Bird concludes, “Let me be clear, love of neighbour requires you to be concerned for the just treatment of your neighbour, whether they are Black, Hispanic, First Peoples, LGBT, migrant, Muslim, working-class, or even Baptist. Any derogation of a Christian’s duty to be concerned about the welfare and just-treatment of their neighbour is an attack on the biblical love command itself.” What would lead Bird to believe Strachan would object to that? Certainly nothing by way of what he has provided in his post. If Bird wants to interact with Strachan’s lectures then he should listen to those lectures. If he wants to engage Strachan on differences over secondary and tertiary matters related to these difficult topics, he should absolutely do so. That would advance the conversation.
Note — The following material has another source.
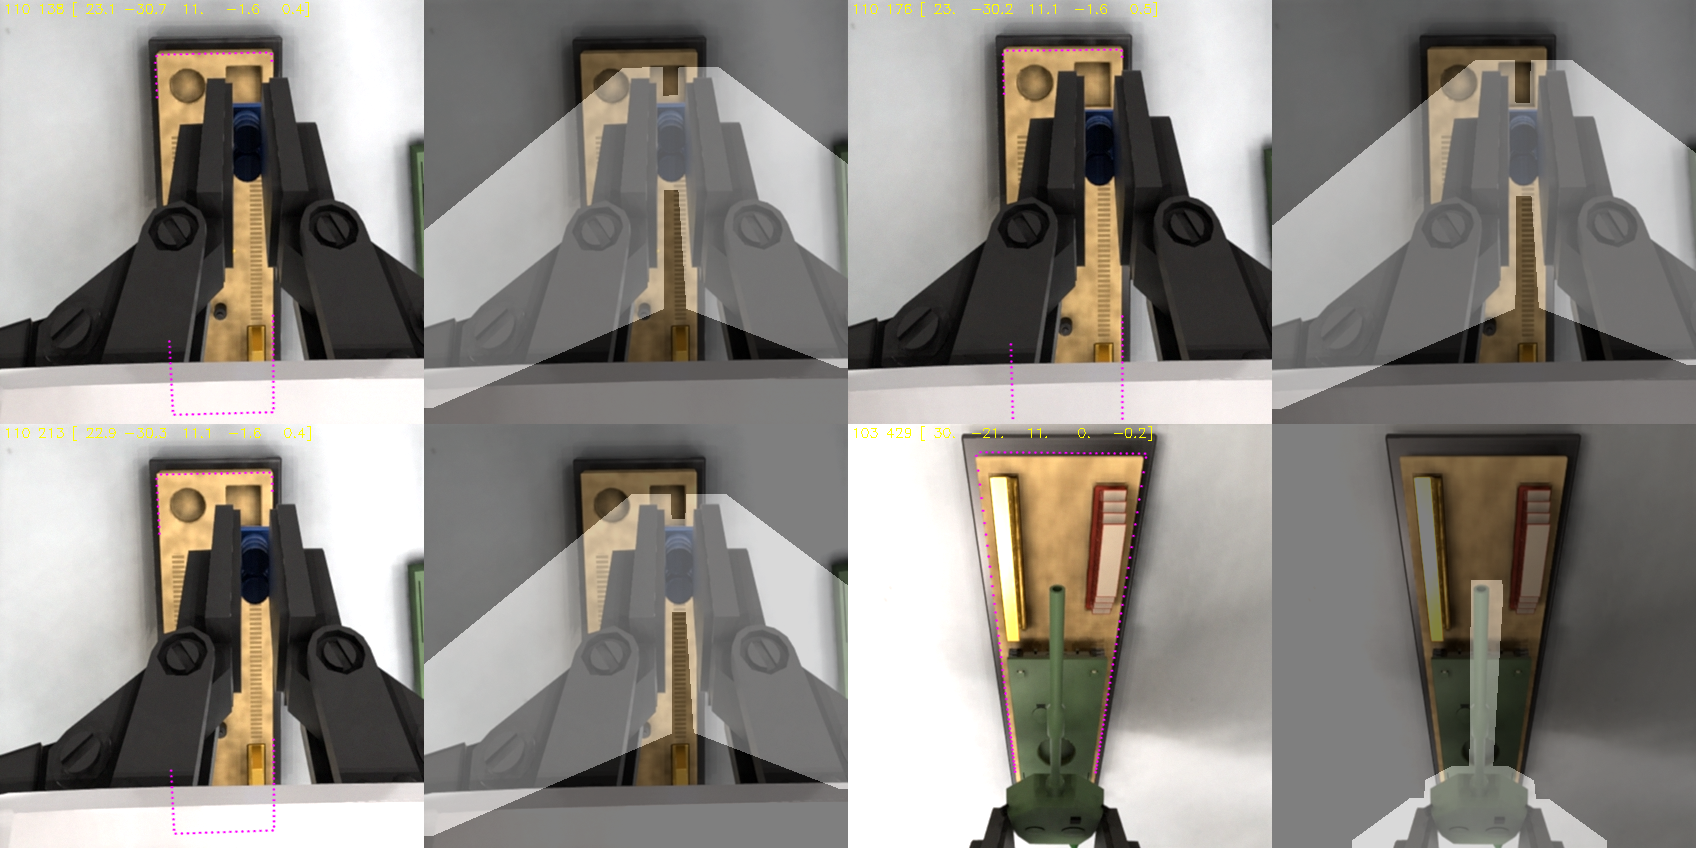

Bird’s post attempting to paint his apparent opposition as a fundamentalist leading a war on love does not do that.
Given what I have written here, it should come as no surprise that I do question whether or not Bird really is, “that rare voice of reason in this asylum of politics and religion.” Bird’s post comes across less as a careful consideration of the serious topics under discussion and more as a hit piece on a Southern Baptist professor. Kudos for the amusing joke about the duty to love one’s neighbor even if he is Baptist, but by my lights Bird failed to live that out in this instance.